Incrocio tra una scultura già di per sé orribile di Rabarama ed gli eburnei volto e corpo – seppur scultoreo – marmoreo di Achille Lauro, il ‘Frankenstein’ de noialtri di Guillermo del Toro delude per il suo continuo e inarrestabile sapore di falsità.

Lo aveva già fatto nel plagio tratto dal cortometraggio di un giovane studente di cinema che lo denunciò in The shape of waters, a cui ha risarcito piccola cifra rispetto al guadagno milionario del film. E reitera ora.

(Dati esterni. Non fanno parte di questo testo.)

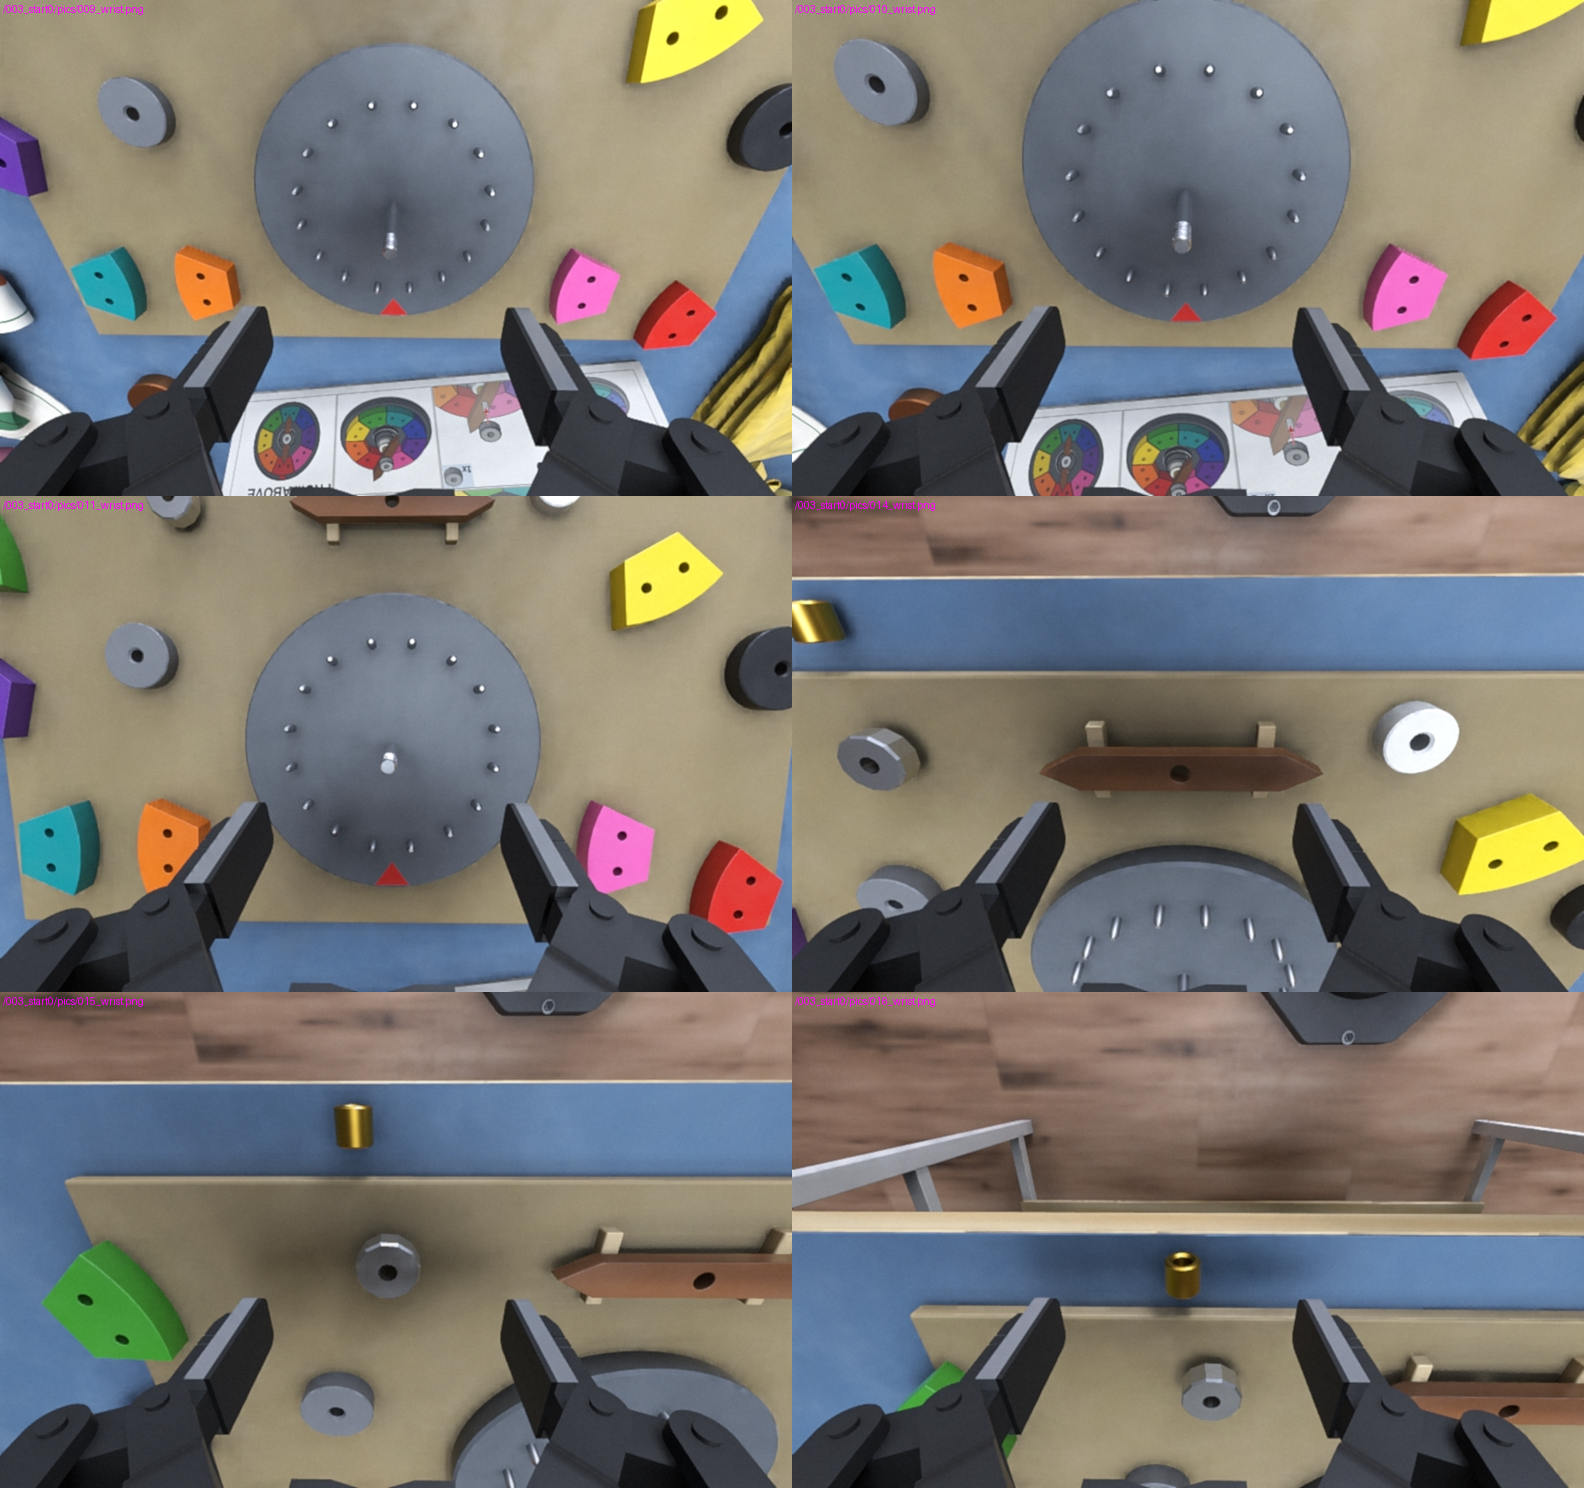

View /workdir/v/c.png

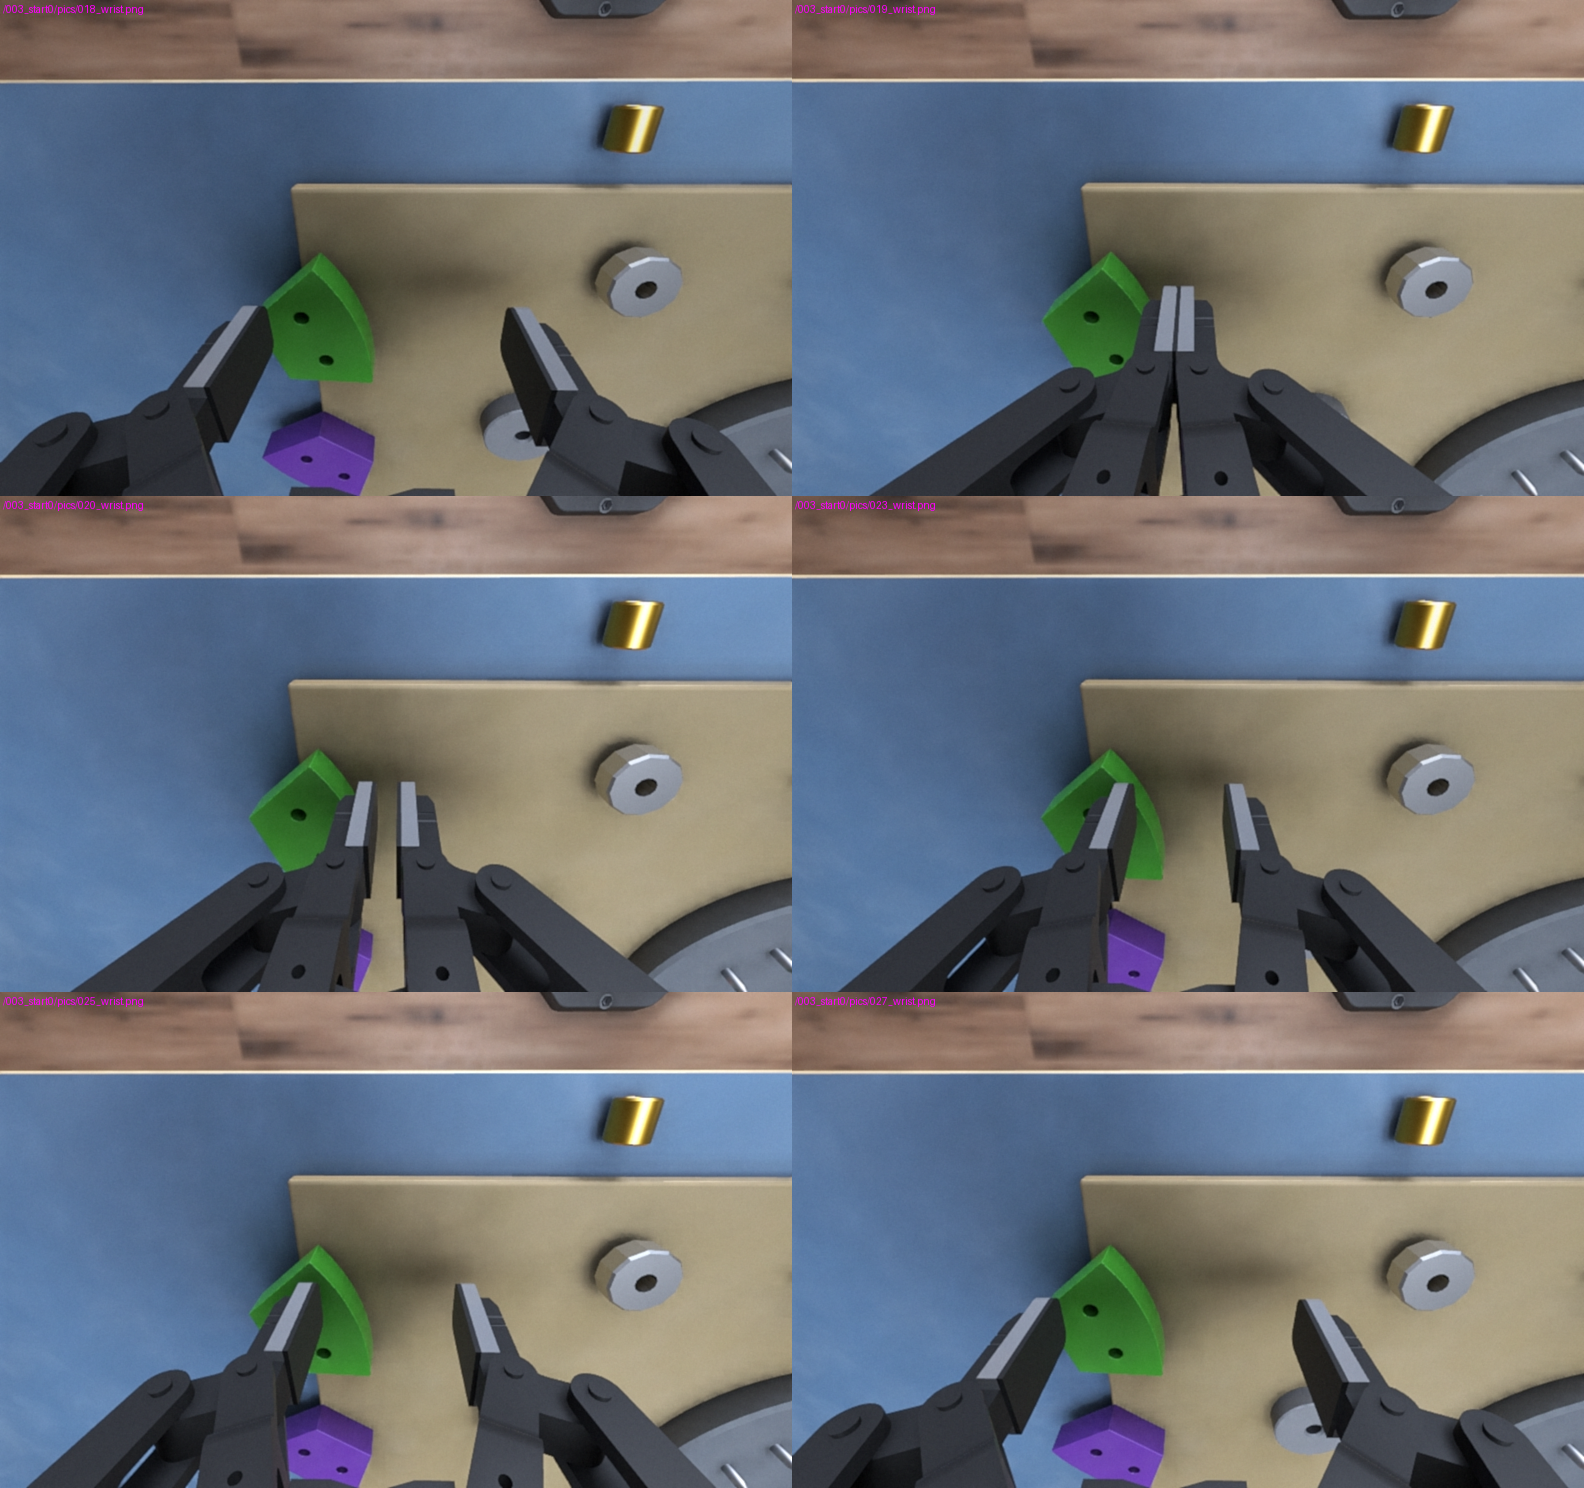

E, con quella piccola grande ingiuria, ad oggi la trappola per topi di Guillermo del Toro, miete meno vittime.
Almeno per quanto mi riguarda.

Qui il plagio è addirittura peggiore perchè è verso se stesso. Oltre che verso l’idea narrativa di Mary Shelley (1818) che oggi amiamo chiamare REMAKE, direi di chi ha finito idee proprie.
Egli copia il rapporto malsano col femminile che una bestia può avere. Anche questo già esplorato. Vive delle proprie ossessioni e manie.
Infatti lo avevamo già colto anche questo, nella giovane protagonista che si relazionava con dolcezza alla ‘creatura’ marina in The shape of waters.
Qui ciò si reitera malamente, ricordando di nuovo anche la Bella e la Bestia, altro tema poco esplorato e ‘nuovo’.
Ma che problemi ha Del toro?
Lui parla fin da piccolo di un’ossessione verso Frankenstein, ma il modo con cui realizza le 2 ore e 20 troppo lunghe, lente e con estetica da Netflix, patinata e piatta, oltre alla falsità di lupi che mangiano pecore e uomini con bruttissimi metodi Ai, adattando il tutto al contemporaneo anche al digitale, tecnologico (I NUOVI MOSTRI ODIERNi) farà di sicuro rigirare la madre del vero Frankenstein nella tomba.
Oltre che noi, spettatori più severi.